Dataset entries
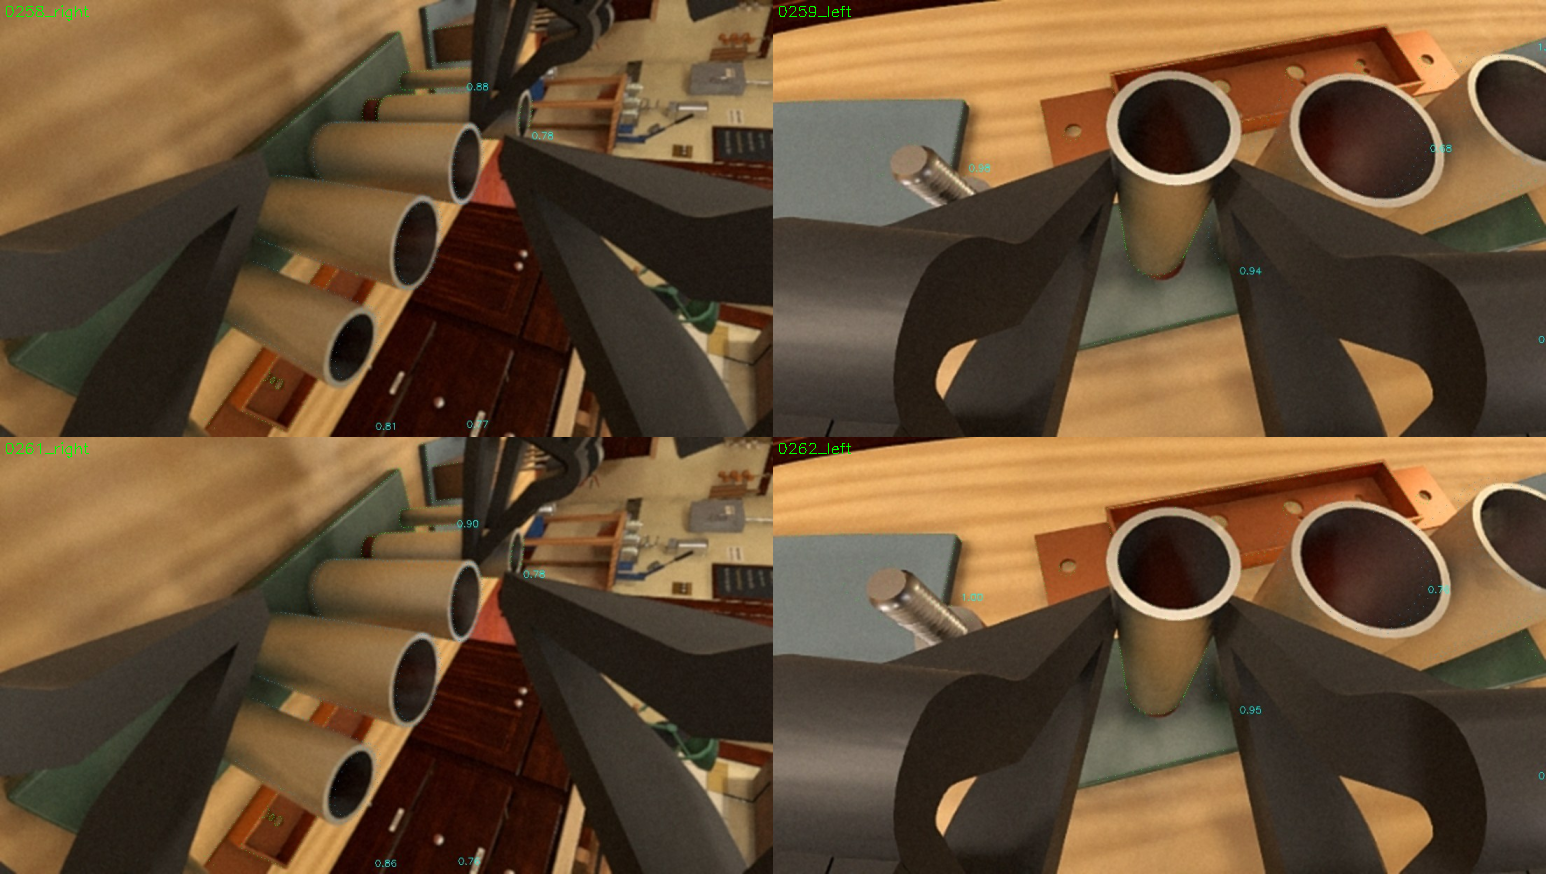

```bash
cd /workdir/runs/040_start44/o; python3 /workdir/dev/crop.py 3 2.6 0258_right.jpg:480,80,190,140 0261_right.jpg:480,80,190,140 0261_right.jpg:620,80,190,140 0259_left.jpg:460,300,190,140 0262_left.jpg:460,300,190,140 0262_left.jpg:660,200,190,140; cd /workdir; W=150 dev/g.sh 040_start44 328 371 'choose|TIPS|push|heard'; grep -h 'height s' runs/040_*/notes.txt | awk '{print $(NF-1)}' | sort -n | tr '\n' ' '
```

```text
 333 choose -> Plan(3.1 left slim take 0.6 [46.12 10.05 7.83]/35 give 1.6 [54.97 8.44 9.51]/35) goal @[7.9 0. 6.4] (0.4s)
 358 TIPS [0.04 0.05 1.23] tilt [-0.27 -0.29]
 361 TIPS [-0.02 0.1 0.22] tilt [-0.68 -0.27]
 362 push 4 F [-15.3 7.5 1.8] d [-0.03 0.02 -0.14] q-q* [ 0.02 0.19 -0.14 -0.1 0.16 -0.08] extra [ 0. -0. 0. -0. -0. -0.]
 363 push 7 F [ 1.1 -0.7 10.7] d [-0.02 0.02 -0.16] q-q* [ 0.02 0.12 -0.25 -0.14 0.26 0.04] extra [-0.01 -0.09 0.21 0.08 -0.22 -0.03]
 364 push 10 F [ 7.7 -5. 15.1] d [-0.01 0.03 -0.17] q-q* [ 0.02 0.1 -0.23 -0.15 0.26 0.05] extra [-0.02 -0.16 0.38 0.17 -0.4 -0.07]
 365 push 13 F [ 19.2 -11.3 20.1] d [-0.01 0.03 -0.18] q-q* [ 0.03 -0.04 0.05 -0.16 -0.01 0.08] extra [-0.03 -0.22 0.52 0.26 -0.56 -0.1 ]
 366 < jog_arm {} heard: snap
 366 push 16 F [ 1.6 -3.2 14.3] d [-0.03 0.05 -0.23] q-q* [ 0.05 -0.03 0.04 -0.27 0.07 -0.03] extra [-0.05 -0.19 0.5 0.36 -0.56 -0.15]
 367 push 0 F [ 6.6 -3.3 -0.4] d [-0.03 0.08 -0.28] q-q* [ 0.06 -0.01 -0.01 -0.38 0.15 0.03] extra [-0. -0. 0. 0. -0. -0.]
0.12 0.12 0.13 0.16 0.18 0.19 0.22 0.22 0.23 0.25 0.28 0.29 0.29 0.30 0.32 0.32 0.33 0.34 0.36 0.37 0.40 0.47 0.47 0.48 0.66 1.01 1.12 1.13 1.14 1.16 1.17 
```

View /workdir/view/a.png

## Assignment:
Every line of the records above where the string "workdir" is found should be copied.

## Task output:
cd /workdir/runs/040_start44/o; python3 /workdir/dev/crop.py 3 2.6 0258_right.jpg:480,80,190,140 0261_right.jpg:480,80,190,140 0261_right.jpg:620,80,190,140 0259_left.jpg:460,300,190,140 0262_left.jpg:460,300,190,140 0262_left.jpg:660,200,190,140; cd /workdir; W=150 dev/g.sh 040_start44 328 371 'choose|TIPS|push|heard'; grep -h 'height s' runs/040_*/notes.txt | awk '{print $(NF-1)}' | sort -n | tr '\n' ' '
View /workdir/view/a.png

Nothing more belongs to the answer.